Dari pelbagai hadits itu, ulama menyimpulkan bahwa ghibah pada enam kondisi ini dibolehkan tanpa maksud merendahkan, tetapi dengan niat memperjelas atau mengatasi persoalan.

فهذه ستة أسباب ذكرها العلماء مما تباح بها الغيبة على ما ذكرناه. وممن نص عليها هكذا الإمام أبو حامد الغزالي في  الإحياء وآخرون من العلماء، ودلائلها ظاهرة من الأحاديث الصحيحة المشهورة، وأكثر هذه الأسباب مجمع على جواز الغيبة بها.

Artinya, “Ini enam sebab yang disebutkan ulama di mana seseorang boleh melakukan ghibah. Ulama yang menyebutkan sebab ini antara lain adalah Imam Al-Ghazali dalam Ihya Ulumiddin dan sejumlah ulama lain. Dalilnya jelas, hadits-hadits shahih yang masyhur.
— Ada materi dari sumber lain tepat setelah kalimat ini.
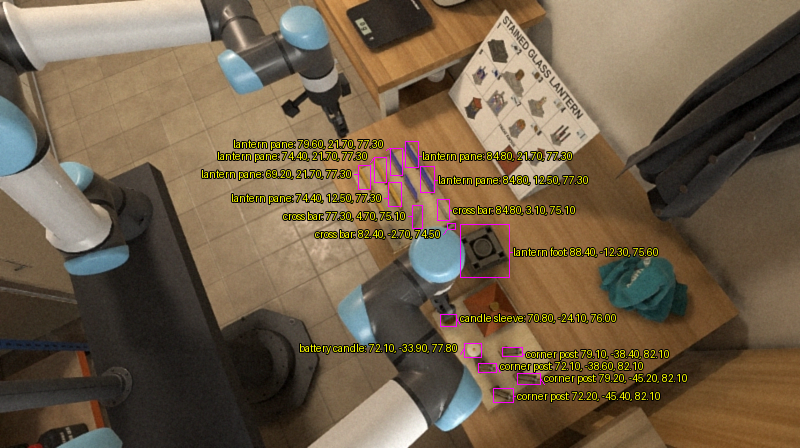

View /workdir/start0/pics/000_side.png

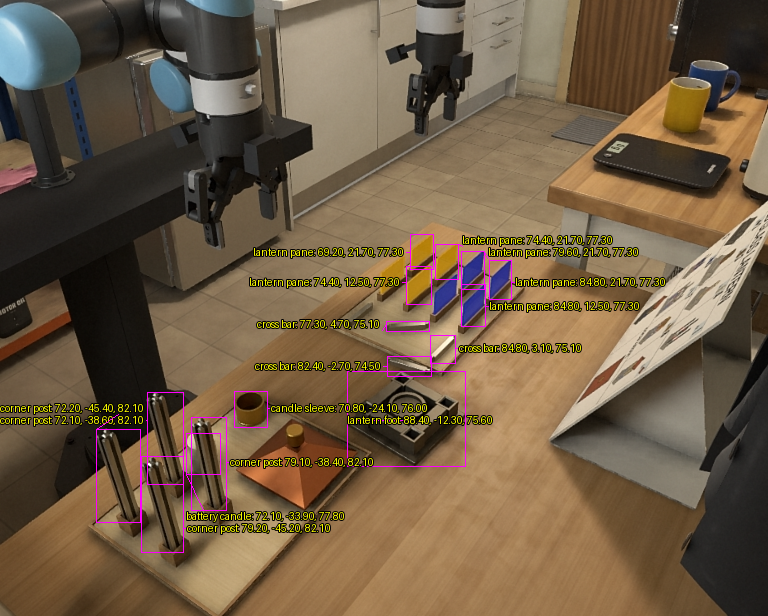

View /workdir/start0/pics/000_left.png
Mayoritas sebab yang disebutkan disepakati ulama terkait kebolehan ghibah,” (Lihat Imam An-Nawawi, Al-Adzkar, [Damaskus: Darul Mallah, 1971 M/1391 H], halaman 293).

Ghibah dibolehkan untuk kepentingan umum, kepentingan hukum, atau maslahat yang dibolehkan menurut syar’i. Wallahu a‘lam. (Alhafiz K)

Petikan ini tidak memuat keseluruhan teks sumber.